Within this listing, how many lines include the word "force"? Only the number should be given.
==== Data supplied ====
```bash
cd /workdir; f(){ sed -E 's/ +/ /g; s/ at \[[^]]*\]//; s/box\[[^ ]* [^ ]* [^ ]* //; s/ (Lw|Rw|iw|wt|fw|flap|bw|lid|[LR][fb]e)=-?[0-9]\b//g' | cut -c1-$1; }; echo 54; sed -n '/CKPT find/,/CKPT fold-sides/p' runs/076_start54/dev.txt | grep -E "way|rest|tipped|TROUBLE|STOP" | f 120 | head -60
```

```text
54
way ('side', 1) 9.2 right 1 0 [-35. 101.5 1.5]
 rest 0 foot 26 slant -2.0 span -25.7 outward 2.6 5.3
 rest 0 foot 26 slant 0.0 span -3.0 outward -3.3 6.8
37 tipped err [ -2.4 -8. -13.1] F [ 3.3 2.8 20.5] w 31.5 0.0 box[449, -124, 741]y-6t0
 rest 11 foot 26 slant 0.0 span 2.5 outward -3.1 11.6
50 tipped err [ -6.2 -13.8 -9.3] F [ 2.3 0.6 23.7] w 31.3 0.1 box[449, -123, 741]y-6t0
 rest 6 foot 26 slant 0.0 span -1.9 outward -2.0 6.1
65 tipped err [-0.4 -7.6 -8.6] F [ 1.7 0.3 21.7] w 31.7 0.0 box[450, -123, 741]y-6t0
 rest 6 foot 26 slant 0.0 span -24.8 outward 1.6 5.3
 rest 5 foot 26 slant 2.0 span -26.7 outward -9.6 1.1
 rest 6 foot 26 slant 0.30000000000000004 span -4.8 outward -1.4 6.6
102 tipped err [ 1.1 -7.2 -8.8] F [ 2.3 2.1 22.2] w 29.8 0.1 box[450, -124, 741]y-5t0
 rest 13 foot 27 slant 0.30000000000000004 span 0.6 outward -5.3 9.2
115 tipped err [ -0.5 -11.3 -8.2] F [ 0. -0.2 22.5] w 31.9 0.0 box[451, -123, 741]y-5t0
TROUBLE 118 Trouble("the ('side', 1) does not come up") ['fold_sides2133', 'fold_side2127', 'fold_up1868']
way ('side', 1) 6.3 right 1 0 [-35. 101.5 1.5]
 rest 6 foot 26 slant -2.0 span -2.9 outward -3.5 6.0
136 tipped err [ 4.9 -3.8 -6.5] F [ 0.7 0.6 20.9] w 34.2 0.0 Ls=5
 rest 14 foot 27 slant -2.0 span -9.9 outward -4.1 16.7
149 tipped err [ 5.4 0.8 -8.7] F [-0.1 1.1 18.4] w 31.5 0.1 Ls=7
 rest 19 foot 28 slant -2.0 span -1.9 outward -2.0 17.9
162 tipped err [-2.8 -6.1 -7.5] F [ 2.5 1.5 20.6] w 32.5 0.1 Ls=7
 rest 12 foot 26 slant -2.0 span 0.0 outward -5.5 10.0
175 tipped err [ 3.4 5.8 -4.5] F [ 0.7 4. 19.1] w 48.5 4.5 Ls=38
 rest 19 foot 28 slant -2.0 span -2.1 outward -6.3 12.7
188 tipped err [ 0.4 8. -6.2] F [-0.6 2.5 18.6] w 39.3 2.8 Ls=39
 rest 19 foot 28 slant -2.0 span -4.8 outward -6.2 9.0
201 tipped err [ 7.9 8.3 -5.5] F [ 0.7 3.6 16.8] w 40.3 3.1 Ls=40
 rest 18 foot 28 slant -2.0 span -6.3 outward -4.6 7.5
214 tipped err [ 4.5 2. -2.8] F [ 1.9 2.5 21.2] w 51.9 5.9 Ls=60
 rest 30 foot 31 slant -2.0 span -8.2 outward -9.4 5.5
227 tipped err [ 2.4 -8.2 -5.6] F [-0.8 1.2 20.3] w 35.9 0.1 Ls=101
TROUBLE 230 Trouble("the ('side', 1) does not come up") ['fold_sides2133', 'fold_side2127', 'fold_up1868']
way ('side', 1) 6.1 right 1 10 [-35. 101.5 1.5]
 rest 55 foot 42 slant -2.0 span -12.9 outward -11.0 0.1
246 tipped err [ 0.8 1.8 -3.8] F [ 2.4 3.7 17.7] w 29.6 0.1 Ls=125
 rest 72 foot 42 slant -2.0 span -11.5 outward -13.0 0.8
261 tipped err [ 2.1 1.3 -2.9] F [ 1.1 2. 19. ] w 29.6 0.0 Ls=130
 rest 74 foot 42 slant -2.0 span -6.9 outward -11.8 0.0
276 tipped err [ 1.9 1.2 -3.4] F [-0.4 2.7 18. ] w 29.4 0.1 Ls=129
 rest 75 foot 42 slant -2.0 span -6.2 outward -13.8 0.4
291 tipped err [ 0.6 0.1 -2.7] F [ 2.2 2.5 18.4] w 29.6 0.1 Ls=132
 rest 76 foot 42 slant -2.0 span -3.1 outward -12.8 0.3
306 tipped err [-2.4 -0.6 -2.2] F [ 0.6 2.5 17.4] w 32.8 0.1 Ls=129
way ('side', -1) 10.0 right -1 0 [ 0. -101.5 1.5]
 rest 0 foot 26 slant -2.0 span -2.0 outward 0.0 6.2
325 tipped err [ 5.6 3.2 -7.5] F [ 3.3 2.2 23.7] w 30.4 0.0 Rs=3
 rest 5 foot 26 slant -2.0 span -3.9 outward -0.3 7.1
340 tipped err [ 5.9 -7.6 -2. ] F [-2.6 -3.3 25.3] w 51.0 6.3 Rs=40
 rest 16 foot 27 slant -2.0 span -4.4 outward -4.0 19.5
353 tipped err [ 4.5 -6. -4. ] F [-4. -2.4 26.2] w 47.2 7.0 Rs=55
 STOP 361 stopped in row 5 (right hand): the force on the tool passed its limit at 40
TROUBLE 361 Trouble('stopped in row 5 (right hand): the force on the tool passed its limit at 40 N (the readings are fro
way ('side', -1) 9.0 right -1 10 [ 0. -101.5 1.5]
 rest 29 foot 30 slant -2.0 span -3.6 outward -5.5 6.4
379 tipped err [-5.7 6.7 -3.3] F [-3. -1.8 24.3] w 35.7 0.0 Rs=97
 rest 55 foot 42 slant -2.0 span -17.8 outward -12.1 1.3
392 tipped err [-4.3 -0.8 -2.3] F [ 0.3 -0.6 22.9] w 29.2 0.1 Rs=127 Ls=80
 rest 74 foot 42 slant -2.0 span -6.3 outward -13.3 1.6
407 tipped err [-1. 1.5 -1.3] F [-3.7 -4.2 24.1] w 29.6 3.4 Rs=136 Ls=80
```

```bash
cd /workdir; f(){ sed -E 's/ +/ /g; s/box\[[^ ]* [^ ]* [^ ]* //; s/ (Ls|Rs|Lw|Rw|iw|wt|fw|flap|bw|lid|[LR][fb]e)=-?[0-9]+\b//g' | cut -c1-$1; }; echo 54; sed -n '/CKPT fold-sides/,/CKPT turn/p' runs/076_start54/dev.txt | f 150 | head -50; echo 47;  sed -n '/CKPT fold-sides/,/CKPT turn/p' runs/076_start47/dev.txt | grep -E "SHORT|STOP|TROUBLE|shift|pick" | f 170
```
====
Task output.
2